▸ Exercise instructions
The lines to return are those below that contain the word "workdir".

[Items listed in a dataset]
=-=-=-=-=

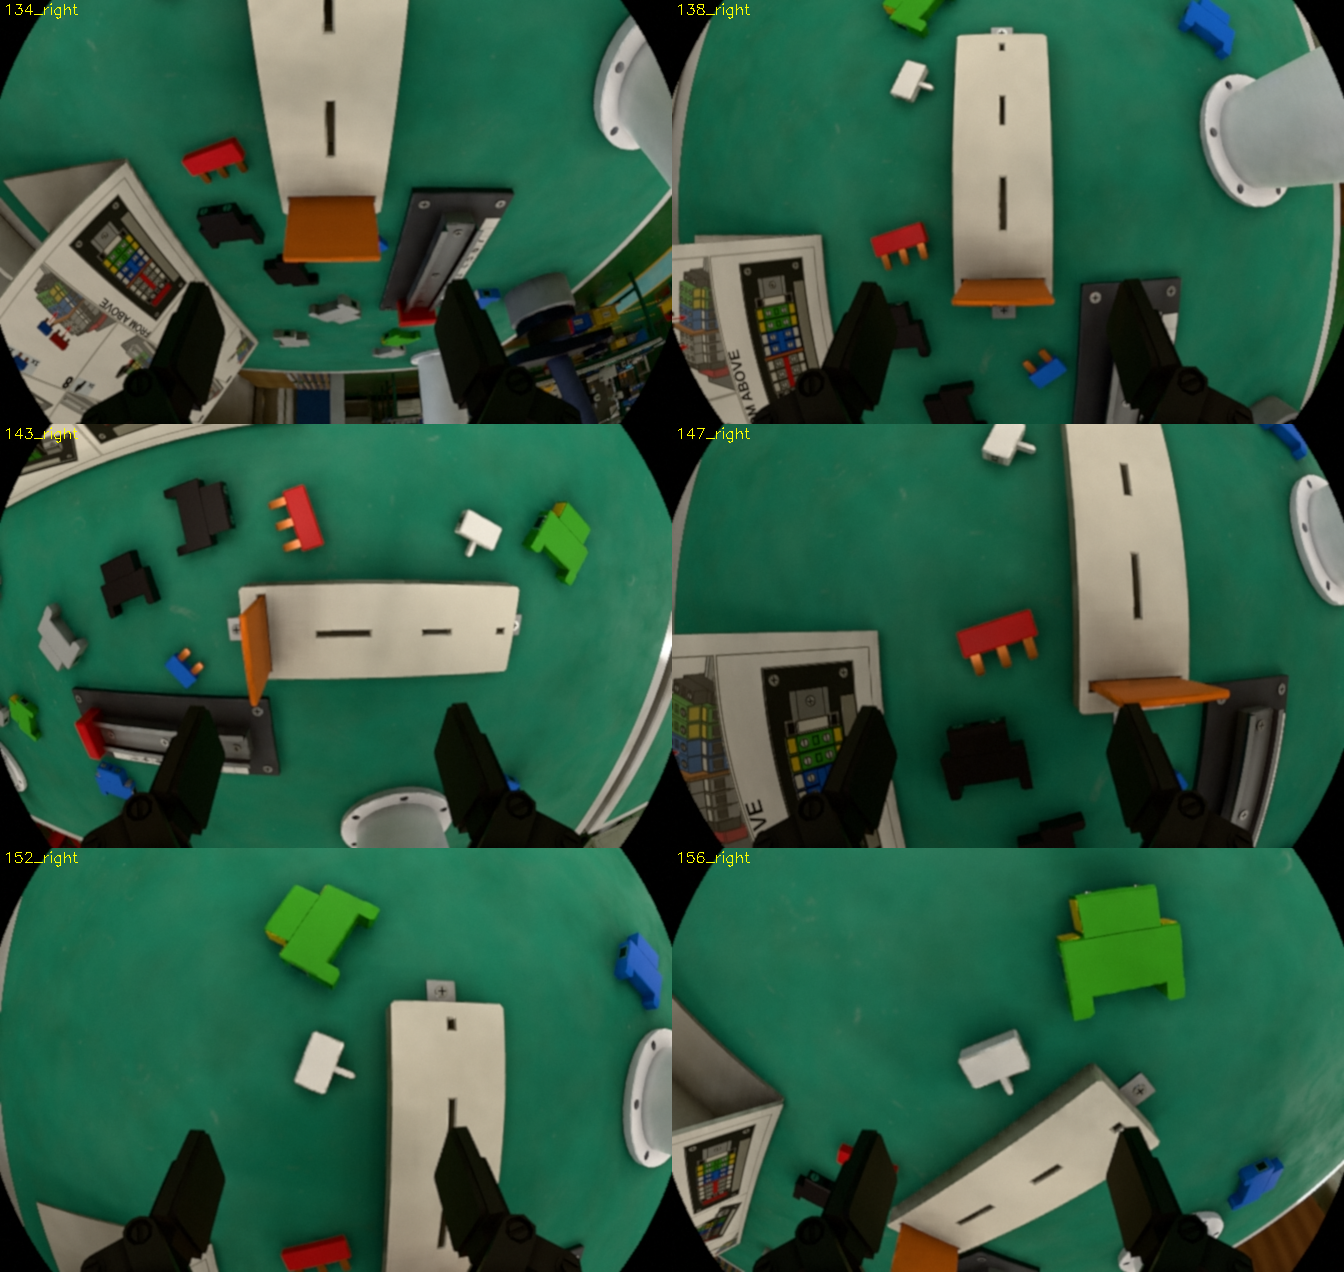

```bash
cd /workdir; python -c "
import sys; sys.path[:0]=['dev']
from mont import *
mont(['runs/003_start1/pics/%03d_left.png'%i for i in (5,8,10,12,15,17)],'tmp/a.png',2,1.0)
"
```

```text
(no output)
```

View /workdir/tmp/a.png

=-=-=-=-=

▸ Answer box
cd /workdir; python -c "
View /workdir/tmp/a.png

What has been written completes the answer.